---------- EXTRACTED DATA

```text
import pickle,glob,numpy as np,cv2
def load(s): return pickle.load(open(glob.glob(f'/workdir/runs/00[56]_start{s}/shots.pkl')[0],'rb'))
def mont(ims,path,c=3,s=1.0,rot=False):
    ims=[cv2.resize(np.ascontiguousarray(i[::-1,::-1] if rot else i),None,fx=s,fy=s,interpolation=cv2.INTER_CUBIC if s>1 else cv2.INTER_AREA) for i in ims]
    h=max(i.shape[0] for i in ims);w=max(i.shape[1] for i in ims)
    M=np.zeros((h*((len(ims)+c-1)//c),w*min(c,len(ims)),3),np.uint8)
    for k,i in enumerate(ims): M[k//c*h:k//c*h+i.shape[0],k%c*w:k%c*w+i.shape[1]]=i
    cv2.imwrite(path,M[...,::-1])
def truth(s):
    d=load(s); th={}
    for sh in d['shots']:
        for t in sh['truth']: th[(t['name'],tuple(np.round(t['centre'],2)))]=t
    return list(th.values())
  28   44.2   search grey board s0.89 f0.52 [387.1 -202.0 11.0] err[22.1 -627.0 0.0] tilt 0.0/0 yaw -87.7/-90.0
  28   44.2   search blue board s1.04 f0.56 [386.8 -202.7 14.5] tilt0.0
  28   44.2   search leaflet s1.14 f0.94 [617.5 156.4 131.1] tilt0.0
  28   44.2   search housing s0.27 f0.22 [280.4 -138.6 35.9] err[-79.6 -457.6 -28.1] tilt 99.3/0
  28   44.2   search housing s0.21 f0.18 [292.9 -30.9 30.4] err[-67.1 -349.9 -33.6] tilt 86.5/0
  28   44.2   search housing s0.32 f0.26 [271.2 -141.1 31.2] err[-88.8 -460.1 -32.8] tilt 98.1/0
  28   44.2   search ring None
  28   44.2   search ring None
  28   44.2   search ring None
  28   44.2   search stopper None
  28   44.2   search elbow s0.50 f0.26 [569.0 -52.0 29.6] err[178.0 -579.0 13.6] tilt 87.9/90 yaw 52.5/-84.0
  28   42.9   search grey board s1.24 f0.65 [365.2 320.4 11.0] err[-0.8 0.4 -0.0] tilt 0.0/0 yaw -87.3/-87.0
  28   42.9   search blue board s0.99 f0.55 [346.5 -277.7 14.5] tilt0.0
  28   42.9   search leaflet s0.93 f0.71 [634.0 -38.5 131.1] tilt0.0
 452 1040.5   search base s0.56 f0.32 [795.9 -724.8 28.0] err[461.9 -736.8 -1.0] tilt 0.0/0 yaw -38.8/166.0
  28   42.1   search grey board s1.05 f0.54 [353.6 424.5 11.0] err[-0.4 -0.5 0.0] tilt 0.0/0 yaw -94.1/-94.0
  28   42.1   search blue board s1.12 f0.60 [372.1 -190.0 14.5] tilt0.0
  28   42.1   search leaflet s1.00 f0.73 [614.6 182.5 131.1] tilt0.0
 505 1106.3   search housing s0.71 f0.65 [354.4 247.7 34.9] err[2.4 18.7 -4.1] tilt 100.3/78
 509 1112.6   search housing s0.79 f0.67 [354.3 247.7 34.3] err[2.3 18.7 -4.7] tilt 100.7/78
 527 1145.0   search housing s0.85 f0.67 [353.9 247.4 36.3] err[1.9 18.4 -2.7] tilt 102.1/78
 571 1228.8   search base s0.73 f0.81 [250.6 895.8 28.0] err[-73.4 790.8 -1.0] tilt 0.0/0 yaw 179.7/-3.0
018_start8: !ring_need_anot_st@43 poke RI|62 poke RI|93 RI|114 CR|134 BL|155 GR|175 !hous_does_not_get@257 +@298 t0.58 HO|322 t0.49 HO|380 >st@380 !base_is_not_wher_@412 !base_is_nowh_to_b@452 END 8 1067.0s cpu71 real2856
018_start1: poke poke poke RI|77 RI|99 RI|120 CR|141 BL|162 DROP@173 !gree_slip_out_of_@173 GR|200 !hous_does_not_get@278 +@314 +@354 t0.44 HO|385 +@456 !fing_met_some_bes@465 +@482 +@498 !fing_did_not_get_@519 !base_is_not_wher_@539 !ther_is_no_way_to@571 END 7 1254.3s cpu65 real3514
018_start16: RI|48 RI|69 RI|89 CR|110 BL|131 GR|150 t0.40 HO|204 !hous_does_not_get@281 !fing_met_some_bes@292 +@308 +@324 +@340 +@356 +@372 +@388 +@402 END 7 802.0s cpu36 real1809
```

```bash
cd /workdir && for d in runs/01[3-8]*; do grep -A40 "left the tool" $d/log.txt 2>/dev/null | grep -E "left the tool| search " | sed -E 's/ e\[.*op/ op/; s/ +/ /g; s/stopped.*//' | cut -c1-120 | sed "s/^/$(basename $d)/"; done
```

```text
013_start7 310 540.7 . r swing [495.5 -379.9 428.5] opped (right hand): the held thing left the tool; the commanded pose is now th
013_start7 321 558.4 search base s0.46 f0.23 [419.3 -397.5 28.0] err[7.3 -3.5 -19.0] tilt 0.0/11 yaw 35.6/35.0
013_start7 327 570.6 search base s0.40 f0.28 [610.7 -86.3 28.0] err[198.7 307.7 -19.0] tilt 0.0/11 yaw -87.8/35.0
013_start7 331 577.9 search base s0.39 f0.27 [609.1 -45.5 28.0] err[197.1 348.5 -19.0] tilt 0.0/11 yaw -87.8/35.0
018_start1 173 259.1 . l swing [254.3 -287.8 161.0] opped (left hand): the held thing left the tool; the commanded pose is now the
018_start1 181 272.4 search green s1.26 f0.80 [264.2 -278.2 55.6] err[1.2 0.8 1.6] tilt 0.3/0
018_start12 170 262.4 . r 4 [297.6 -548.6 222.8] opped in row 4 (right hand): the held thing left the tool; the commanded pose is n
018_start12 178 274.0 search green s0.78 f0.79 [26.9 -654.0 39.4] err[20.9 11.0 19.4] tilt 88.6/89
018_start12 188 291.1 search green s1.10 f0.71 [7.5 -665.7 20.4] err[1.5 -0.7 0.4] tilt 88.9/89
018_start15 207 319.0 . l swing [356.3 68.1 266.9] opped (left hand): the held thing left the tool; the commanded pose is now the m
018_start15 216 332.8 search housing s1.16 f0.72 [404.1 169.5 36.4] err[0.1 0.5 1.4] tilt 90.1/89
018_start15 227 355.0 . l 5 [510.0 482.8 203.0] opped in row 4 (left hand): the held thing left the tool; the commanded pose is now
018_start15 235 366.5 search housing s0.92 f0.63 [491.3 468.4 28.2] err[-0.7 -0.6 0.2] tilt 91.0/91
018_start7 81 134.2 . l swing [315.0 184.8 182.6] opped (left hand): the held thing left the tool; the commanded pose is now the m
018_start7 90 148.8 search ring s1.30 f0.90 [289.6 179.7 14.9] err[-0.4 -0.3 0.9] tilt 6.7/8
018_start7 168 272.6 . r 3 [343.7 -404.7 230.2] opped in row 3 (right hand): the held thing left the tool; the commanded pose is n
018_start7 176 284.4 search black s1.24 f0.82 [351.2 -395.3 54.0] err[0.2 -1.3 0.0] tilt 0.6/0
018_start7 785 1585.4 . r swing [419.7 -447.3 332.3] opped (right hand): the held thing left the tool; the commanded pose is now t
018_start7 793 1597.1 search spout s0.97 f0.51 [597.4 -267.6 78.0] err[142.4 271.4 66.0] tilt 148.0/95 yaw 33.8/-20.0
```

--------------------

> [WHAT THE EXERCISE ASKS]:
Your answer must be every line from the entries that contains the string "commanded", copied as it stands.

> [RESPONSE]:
013_start7 310 540.7 . r swing [495.5 -379.9 428.5] opped (right hand): the held thing left the tool; the commanded pose is now th
018_start1 173 259.1 . l swing [254.3 -287.8 161.0] opped (left hand): the held thing left the tool; the commanded pose is now the
018_start12 170 262.4 . r 4 [297.6 -548.6 222.8] opped in row 4 (right hand): the held thing left the tool; the commanded pose is n
018_start15 207 319.0 . l swing [356.3 68.1 266.9] opped (left hand): the held thing left the tool; the commanded pose is now the m
018_start15 227 355.0 . l 5 [510.0 482.8 203.0] opped in row 4 (left hand): the held thing left the tool; the commanded pose is now
018_start7 81 134.2 . l swing [315.0 184.8 182.6] opped (left hand): the held thing left the tool; the commanded pose is now the m
018_start7 168 272.6 . r 3 [343.7 -404.7 230.2] opped in row 3 (right hand): the held thing left the tool; the commanded pose is n
018_start7 785 1585.4 . r swing [419.7 -447.3 332.3] opped (right hand): the held thing left the tool; the commanded pose is now t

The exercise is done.